Jimmy Ruffin – 96 Tears

Haiiiiii-YA!

Listen/Download -Jimmy Ruffin – 96 Tears
Greetings all.
I hope all is well on your end.
Before we get started this week, I would like to let you know that the entire Funky16Corners clan will be walking in the 2011 Monmouth/Ocean County POAC (Parents of Autistic Children) Walk for a Difference on April 2, 2011.
As you may have gleaned via mentions here over the past few years, or by the prominent link in the sidebar, my wife and are the proud parents of two sons with Autism Spectrum Disorders. We are extremely fortunate that they are both high-functioning, and all-round wonderful kids.
We are also very lucky to have an organization like POAC operating locally.

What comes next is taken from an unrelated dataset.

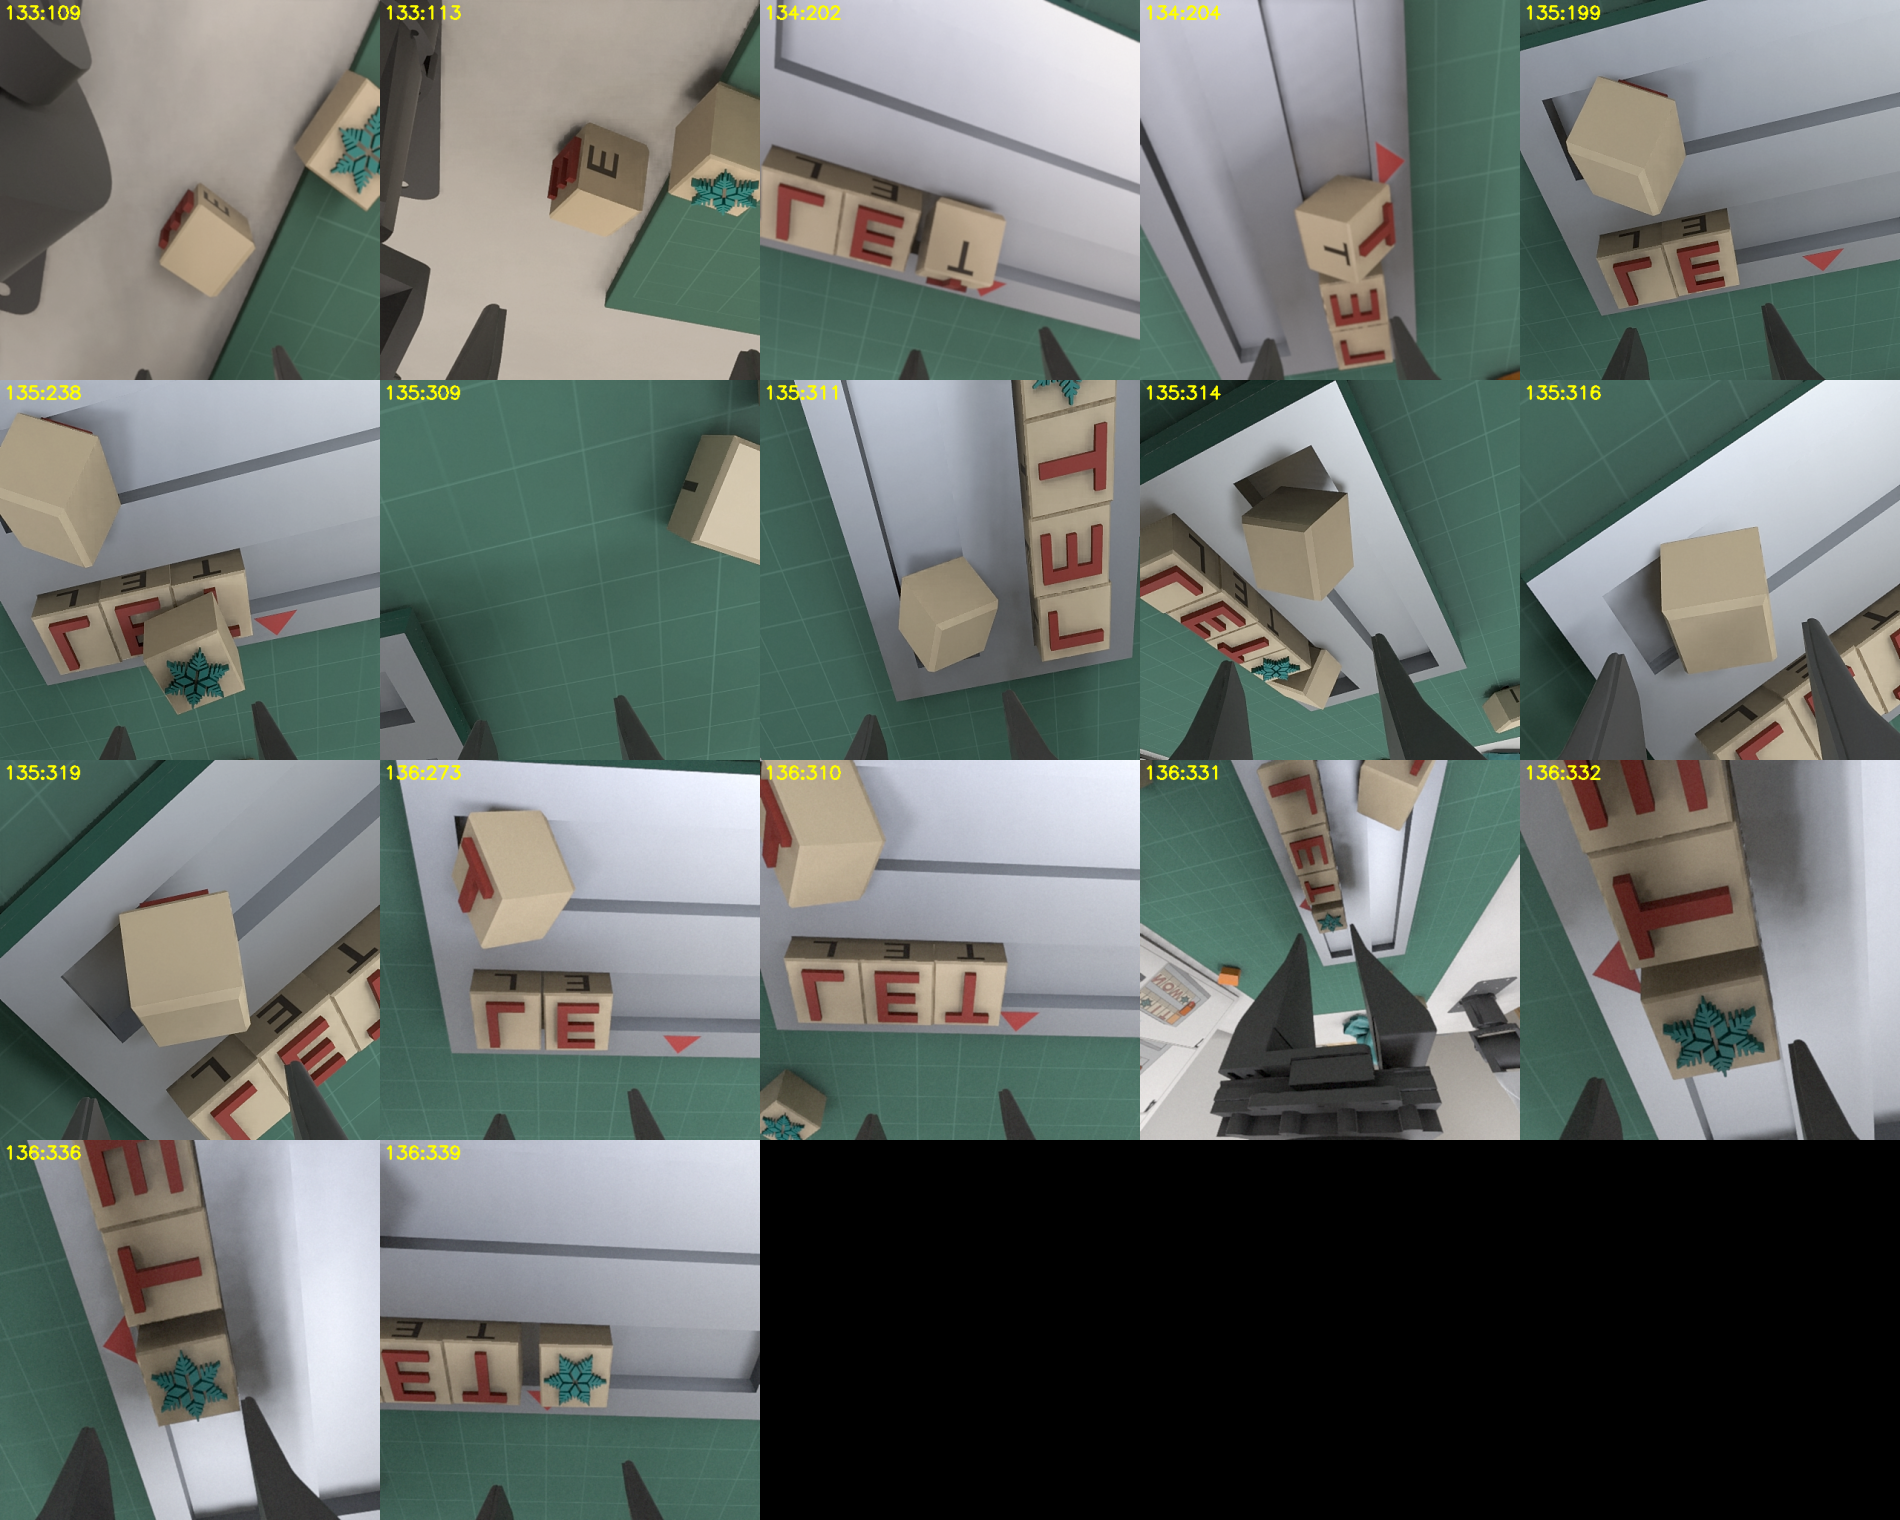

They provide information, training for professionals and parents, as well as a wide range of activities for the kids.
The walk (held again this year at the local minor league baseball park) raises money to help make sure that POAC can continue providing much needed services to the kids and their families in our communities.
If this sounds like something you can get behind, click on the this link (or the logo above) and you will be taken to a secure donation page for the team we’ll be walking with and donate whatever you can afford.
Anything you can do to help will be greatly appreciated.
That all said, how about some music?
While I’ve known of Jimmy Ruffin since I was a kid (who among us hasn’t heard his 1966 hit ‘What Becomes of the Brokenhearted’?), and later learned that he was the brother of David Ruffin of the Temptations, I never knew much beyond that.
Then late last year I’m out digging and what should I pull out of a moldy box but an LP with Jimmy Ruffin on the cover whipping a little soulful martial arts on the kids.
That album, 1968’s ‘Ruff’n Ready’ was initially of interest because it contained his version of one of my favorite Motown cuts, ‘Lonely Lonely Man Am I’, also recorded by the Velvelettes (as ‘Lonely Lonely Girl Am I’, by far the finest version of the tune) as the Temptations.
When I got the record home and gave it a spin, I discovered that among its many treasures was a smoking cover of Question Mark and the Mysterians ’96 Tears’.
The tune, a grungy epic in its original Mich/Mex garage-a-delic form has been covered a number of times – seldom successfully – the finest (that I’d heard before) being Big Maybelle’s recording on Rojac.
Interestingly, most of the material on ‘Ruff’n Ready’ wears the influence of 1968 on its sleeve, moving in a vaguely funky direction, yet ’96 Tears’ sounds like it could have been recorded two years before, with a pulsing, almost Northern beat, opening with one of those patented Funk Brothers snare/rack-tom combos that adorn countless Motown recordings.
It is very groovy indeed, highly danceable and manages to do justice to the OG.
I hope you dig it and I’ll see you on Wednesday.
Peace
Larry

If you want one of the new Funky16Corners stickers (free, of course) click here for info.
Check out the Funky16Corners Store at Cafe Press
PS Head over to Iron Leg for some insane surf instros.



Picked up a copy of this last year too Larry.Was hoping to find a 45 but I don’t think they exist? Great version and a great album.Aretha’s version is’nt too shabby either.
Tony
I don’t think there’s a 45, and I didn’t mention it in the piece but I wonder if this was recorded before the rest of the album, maybe.something that was already in the can?